Carola tem a exata noção deste anoitecer brutalíssimo. Fazer um inventário é barafustar em coisas perdidas, em coisas mortas; e as coisas morrem. Se pensarmos, o passado é algo vazio, assim como o futuro. Nem é bom falar. Só é bom o presente daqueles que amam.

Quem toca, com mãos humanas, o corpo do amor? Quase poucos. A tal máquina do bem e do mal, o amor é a cor e é o lírio. De onde estivermos, o danado não escuta. O amor é a imagem que se movimenta. No inverso, a melhor ideia é justamente nadar, nadar até, exaustos, morrermos ali. O amor é a nossa praia. Não sei qual é o ideograma do amor. Como sei tudo isso? Não está nos livros. Carola Saavedra também não sabe como. Na África, no Japão (para onde foi a jovem Nina? Como e por quê?). Ninguém sabe, ninguém nunca saberá.

Carola nasceu no Chile, em 1973, mas mudou-se com a família para o Brasil aos 3 anos. É autora dos romances Do lado de fora (2005), Toda terça (2007), Flores azuis (2008, eleito melhor romance pela Associação Paulista dos Críticos de Arte, finalista dos prêmos São Paulo de Literatura e Jabuti) e Paisagem com dromedário (2010, prêmio Rachel de Queiroz na categoria jovem autor, também finalista dos prêmios São Paulo de Literatura e Jabuti). Participou também de várias antologias e seus livros estão sendo traduzidos para o inglês, francês, espanhol e alemão. Carola está entre os 20 melhores jovens escritores brasileiros escolhidos pela revista Granta. Atualmente, a escritora vive no Rio de Janeiro.

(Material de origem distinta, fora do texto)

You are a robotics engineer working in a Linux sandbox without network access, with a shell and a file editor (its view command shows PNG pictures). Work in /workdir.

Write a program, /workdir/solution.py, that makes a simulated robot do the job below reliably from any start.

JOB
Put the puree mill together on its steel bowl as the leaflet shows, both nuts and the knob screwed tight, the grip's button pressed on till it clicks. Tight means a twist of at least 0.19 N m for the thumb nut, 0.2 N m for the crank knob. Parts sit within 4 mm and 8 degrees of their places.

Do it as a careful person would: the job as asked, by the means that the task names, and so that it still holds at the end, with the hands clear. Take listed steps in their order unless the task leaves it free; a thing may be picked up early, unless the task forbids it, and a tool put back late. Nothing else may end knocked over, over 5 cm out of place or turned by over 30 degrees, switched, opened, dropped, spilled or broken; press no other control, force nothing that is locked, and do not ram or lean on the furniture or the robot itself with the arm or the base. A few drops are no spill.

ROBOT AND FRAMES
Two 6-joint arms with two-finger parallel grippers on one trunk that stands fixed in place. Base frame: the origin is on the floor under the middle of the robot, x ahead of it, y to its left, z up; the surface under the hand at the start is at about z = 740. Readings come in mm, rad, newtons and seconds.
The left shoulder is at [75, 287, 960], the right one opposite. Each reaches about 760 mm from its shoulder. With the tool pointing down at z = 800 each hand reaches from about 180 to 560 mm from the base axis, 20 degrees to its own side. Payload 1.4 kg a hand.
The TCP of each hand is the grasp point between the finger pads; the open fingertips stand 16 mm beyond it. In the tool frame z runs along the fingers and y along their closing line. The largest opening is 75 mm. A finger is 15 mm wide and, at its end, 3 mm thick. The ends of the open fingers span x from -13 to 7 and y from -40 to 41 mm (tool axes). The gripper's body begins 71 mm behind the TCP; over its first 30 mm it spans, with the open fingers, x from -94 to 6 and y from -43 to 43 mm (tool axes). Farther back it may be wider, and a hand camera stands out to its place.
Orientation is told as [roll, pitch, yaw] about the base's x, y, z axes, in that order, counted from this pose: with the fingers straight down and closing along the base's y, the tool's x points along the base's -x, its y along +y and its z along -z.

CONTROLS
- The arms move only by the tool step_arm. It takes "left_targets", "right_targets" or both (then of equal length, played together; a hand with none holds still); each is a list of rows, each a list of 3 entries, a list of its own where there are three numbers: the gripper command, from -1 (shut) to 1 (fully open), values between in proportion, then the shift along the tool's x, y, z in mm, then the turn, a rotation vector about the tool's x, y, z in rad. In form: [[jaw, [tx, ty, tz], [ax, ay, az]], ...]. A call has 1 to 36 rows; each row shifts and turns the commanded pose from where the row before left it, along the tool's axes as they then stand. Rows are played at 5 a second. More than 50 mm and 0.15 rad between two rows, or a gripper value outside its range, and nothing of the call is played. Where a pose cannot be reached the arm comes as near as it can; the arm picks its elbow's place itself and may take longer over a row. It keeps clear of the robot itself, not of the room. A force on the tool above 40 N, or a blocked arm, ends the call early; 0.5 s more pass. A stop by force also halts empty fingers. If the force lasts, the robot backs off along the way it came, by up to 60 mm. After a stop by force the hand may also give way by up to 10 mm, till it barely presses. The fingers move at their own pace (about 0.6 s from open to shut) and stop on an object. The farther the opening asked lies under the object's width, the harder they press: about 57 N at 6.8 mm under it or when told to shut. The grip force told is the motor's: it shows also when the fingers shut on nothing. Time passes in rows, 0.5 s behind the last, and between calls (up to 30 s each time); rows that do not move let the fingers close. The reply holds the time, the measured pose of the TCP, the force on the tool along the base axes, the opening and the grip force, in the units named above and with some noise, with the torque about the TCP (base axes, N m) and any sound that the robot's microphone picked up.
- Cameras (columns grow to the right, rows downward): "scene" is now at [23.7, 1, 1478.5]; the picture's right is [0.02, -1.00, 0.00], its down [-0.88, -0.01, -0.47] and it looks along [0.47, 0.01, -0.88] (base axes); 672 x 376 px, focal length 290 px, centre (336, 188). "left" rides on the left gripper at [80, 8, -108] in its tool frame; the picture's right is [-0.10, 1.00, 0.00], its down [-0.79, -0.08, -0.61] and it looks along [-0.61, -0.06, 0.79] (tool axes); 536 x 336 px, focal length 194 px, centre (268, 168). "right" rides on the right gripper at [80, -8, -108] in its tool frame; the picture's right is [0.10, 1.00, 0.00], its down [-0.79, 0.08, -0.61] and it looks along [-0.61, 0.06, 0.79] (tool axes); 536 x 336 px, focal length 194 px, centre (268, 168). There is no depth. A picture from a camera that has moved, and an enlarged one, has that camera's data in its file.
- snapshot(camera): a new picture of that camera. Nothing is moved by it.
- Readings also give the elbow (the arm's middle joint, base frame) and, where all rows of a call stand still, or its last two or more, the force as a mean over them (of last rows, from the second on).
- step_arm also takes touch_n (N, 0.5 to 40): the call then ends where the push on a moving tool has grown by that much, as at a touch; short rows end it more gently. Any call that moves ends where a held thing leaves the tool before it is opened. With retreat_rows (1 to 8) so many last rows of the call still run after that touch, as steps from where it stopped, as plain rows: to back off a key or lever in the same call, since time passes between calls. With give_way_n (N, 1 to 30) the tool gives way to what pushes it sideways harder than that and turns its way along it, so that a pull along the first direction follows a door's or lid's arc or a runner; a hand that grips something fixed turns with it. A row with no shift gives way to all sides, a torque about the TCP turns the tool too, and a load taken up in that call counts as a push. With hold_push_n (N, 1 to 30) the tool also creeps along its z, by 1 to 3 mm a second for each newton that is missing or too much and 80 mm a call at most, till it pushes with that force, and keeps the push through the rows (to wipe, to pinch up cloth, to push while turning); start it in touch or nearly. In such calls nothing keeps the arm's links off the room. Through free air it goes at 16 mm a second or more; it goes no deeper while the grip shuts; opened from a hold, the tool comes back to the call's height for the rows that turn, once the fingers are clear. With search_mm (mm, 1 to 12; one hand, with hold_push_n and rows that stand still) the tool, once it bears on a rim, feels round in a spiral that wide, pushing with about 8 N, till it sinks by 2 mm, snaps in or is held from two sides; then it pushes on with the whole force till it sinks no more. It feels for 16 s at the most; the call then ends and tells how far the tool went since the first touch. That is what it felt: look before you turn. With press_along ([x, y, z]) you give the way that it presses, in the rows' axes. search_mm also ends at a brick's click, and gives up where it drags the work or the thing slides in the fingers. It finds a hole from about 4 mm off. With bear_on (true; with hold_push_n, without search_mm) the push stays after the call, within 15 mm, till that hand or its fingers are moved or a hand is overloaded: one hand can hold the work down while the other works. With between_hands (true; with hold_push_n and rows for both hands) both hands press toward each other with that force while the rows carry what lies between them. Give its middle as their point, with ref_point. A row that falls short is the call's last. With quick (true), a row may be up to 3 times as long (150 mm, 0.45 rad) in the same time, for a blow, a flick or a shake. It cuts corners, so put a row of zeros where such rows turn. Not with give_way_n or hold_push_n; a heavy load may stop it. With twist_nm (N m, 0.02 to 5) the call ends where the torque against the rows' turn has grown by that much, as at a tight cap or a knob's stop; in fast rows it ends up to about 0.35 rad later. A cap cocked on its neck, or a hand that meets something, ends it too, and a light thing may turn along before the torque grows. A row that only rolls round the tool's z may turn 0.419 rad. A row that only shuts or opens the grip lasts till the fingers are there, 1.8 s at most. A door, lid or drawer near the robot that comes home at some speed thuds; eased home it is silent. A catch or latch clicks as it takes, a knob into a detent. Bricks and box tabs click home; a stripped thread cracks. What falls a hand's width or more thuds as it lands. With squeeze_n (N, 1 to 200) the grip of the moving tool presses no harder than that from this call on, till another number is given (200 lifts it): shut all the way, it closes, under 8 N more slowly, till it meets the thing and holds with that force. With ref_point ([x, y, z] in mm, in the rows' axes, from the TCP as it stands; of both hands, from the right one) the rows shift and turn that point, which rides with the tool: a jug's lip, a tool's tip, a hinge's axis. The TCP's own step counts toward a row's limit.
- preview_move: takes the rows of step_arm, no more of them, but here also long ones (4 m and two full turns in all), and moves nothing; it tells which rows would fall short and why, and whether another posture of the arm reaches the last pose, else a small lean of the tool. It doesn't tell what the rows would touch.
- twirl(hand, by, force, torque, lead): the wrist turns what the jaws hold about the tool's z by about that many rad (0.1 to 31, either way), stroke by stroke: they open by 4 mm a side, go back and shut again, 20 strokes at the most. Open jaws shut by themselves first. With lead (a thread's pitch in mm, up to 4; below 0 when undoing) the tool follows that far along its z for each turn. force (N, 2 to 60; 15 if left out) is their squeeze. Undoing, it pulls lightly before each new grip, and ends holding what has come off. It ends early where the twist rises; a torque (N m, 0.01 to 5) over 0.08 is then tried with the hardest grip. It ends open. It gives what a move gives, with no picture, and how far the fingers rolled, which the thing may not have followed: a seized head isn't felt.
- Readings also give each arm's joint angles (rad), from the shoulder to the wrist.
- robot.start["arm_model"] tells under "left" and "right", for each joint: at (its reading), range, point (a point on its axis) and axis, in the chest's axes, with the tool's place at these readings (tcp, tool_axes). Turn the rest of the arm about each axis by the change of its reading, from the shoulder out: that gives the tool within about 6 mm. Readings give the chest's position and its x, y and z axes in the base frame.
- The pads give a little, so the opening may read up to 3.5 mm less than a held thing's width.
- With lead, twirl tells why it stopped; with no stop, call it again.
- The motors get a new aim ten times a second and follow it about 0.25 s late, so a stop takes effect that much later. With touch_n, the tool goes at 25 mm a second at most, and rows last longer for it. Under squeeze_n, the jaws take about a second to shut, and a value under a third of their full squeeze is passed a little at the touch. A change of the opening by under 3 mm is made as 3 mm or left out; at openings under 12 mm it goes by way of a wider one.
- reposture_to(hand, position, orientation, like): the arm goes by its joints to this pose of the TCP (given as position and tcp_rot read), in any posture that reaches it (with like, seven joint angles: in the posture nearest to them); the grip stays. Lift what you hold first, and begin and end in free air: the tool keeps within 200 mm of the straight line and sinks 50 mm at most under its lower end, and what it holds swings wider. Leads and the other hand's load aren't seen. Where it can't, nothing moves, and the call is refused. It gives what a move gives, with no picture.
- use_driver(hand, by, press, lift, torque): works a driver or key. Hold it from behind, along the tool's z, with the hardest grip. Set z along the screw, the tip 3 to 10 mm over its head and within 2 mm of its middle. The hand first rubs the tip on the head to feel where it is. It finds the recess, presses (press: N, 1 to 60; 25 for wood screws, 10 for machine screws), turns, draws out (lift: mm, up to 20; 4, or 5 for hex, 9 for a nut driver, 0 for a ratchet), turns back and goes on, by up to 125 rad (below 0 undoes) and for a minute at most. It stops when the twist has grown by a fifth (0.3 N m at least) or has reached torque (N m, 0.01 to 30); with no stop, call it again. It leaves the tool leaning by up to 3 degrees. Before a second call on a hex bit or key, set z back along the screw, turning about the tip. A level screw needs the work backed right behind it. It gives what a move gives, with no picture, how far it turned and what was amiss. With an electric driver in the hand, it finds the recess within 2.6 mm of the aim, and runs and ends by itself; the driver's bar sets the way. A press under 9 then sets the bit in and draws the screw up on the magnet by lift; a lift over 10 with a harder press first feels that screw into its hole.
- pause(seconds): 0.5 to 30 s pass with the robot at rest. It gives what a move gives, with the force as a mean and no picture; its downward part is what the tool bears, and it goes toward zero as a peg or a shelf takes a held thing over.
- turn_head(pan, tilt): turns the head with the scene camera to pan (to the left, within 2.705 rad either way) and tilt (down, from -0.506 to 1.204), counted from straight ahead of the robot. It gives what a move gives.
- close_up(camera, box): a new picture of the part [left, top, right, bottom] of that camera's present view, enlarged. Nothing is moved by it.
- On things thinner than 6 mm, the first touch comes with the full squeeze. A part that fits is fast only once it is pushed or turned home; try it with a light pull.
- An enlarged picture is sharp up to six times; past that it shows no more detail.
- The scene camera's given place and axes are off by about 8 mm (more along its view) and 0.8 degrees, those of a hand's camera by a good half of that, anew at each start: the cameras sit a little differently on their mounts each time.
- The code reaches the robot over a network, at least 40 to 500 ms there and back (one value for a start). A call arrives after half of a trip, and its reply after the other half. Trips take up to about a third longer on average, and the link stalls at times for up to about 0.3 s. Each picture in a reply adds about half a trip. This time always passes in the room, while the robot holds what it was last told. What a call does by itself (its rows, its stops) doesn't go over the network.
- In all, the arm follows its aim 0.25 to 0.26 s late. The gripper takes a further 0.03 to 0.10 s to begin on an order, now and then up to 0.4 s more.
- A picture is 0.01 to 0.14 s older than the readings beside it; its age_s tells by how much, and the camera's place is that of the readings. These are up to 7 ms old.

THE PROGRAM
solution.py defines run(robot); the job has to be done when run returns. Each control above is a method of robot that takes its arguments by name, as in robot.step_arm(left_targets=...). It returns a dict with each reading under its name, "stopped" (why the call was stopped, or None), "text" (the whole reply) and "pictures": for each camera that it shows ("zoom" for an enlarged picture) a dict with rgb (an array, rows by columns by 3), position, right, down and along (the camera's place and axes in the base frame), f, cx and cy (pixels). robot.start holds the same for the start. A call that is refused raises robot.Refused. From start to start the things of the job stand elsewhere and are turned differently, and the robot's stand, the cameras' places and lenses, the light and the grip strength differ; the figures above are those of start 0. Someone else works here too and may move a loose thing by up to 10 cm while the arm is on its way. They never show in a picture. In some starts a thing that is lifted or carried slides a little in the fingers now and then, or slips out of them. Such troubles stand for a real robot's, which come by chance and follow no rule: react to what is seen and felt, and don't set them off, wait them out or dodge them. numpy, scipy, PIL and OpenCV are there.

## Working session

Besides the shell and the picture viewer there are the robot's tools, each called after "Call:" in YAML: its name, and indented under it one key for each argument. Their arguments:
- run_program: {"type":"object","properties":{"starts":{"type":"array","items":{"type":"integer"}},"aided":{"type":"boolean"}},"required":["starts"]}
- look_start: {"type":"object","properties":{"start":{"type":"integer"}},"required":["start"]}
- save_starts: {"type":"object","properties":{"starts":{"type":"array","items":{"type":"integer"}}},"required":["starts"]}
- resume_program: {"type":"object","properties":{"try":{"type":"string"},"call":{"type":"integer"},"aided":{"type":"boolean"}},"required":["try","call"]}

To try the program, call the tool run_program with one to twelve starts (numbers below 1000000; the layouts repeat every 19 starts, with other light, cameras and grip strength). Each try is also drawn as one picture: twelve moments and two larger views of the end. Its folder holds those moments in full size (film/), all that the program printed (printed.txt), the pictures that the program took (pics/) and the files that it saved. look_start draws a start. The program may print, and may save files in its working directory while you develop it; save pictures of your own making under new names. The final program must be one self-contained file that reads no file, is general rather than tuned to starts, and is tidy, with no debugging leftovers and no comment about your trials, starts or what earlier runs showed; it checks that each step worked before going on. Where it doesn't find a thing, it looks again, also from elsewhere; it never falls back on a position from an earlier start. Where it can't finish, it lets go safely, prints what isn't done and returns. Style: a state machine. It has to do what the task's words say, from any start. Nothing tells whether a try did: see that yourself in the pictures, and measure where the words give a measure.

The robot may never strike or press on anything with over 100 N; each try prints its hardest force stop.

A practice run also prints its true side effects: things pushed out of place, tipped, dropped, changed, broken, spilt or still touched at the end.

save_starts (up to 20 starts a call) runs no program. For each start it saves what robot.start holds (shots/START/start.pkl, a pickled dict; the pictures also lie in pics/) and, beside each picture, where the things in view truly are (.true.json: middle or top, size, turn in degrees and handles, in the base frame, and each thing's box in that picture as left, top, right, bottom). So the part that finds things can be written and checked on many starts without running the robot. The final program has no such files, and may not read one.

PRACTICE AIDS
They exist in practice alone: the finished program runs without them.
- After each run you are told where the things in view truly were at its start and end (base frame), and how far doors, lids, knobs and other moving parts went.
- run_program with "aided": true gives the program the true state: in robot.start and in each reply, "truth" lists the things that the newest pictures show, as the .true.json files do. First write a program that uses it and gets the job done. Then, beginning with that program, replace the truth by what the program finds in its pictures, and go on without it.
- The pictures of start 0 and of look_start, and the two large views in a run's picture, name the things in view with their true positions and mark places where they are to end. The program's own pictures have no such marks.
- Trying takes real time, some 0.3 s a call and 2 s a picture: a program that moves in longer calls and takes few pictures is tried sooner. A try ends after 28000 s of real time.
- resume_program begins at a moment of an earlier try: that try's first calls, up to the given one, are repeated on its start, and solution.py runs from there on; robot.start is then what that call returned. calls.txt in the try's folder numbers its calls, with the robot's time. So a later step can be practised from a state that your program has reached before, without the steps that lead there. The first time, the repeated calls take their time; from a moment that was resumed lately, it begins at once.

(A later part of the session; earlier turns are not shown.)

O INVENTÁRIO DAS COISAS AUSENTES
• Carola Saavedra
• Editora Companhia das Letras
• 126 páginas, R$ 34,50


Trechos

“Dentro da caixa vários cadernos, logo descobri que eram diários, os diários de Nina. Dezessete no total. Pelas datas, cobriam os últimos cinco anos. Porém, fora os cadernos não havia nada, nem uma carta, um cartão-postal, nem ao menos um bilhete. Liguei imediatamente para Nina, o que significa isto?, ninguém atendeu. Continuei ligando, mesmo sem resposta. Depois de alguns dias fui até a sua casa. Quase esmurrei a porta de entrada. Só depois de cinco semanas é que recebi uma mensagem no celular, desculpa, dizia, mas tive que fazer uma viagem, não sei quando volto. Espero que você tenha gostado do presente.”
 
“Fecho o arquivo, vou até a cozinha fazer um café. Há uma história, mas ao tentar contá-la sempre acabo contando outra, outro enredo, outro personagem. Tento me lembrar das coisas como realmente foram. O céu, a paisagem, era inverno e a neve cobria a copa das árvores formando estranhas esculturas, ou, a gente conversava animadamente na entrada do restaurante, ou, ela não se lembrava da última vez que estivera naquela parte da cidade. Há sempre algo que me escapa. Talvez esteja nessa vivência original o grande mal-entendido.”

“Nina morou catorze anos fora. No início, numa cidadezinha. Após separar-se do marido, mudou-se para Londres, entrou para a universidade, onde alguns anos depois se formou em história. Formada, conseguiu um emprego de professora no ensino médio e ali ficou, até voltar ao Brasil. Quando voltou, decidiu me procurar. Por quê?, eu perguntei, logo na nossa primeira conversa, por que esse interesse agora, depois de todos esses anos. É que havia algo sobre mim que você sabia, algo que eu precisava recuperar. Você se refere aos diários, eu perguntei, ela sorriu. Se você se refere aos diários, esqueça.”